Zimbabwe, with so much potential to feed itself, ill affords food poverty which has been defined by some as “the inability to consume an adequate quality or sufficient quantity of food in socially acceptable ways”.
Currently we have nearly three million people in the queue for food assistance from both government and the donor community and it is extremely concerning that those who are working in both public and private sectors are increasingly failing if not already unable to feed themselves from what they are earning. This means the food handout queues are set to lengthen.
The World Food Programme estimates that 42% of Zimbabwe’s 16 million people live in extreme poverty, while also pointing out that “in Zimbabwean cities, high inflation, rising food prices and fluctuating exchange rate have devalued asset bases, savings and micro-enterprise produce at household level”.

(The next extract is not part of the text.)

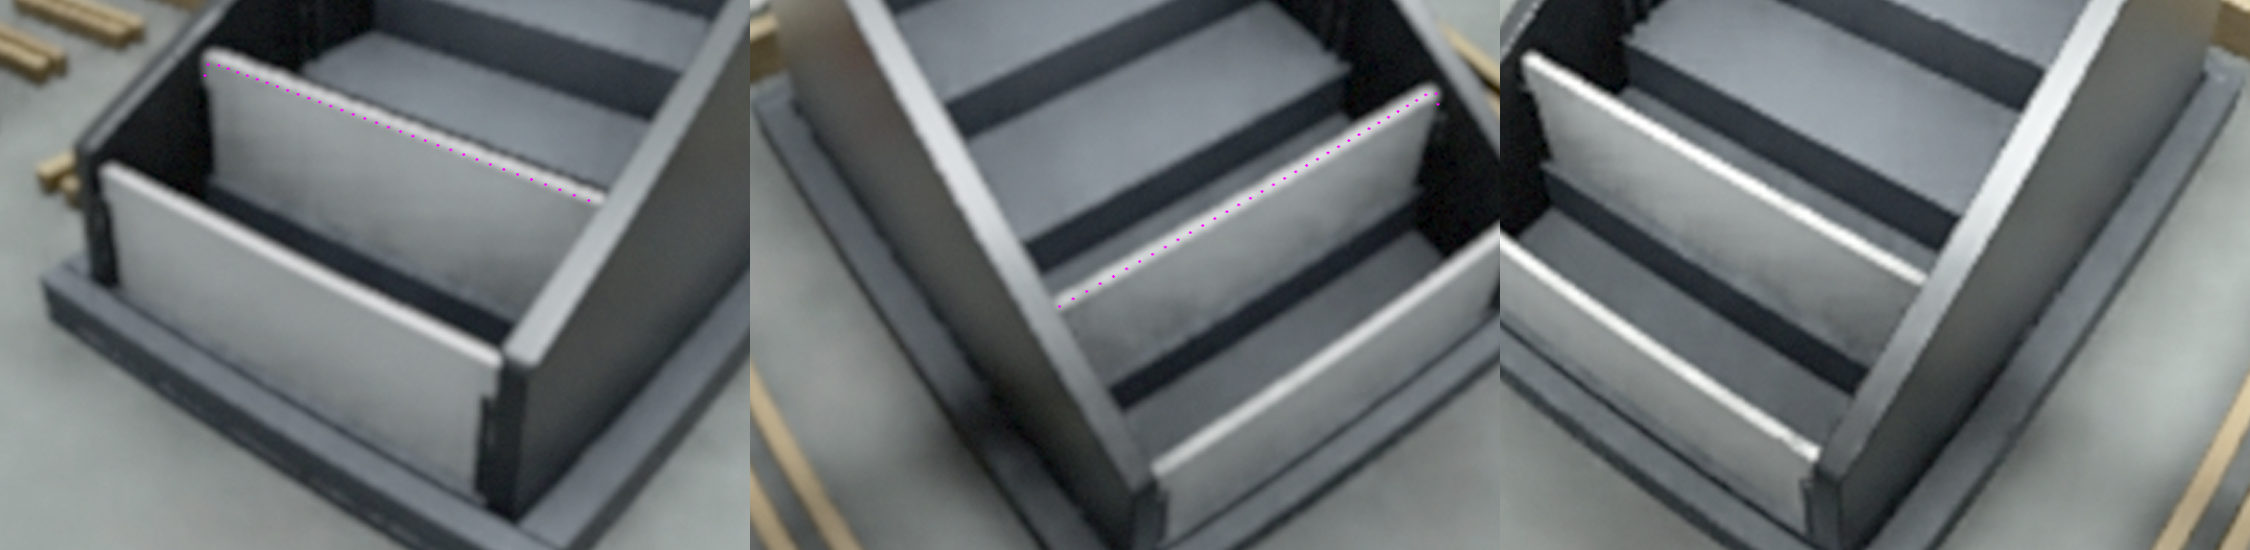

Surely such a situation cannot prevail even if the economy is growing by 1%. But all signs are pointing to an economy decelerating at a hair-raising speed.
Some of us end up suspecting that government is cooking up figures because we cannot have such high levels of poverty if our economy is showing minute growth. Even a 0,5% growth rate reflects on poverty levels.
ZimStat food poverty figures clearly show us that our economic growth is in the negative, hence we implore government to act as quickly as possible to create an enabling environment to help arrest the country’s overall poverty levels if it entertains any hopes of achieving upper-middle-income economy status by 2030.
Prevailing poverty levels render the upper-middle-income goal a pie in the sky.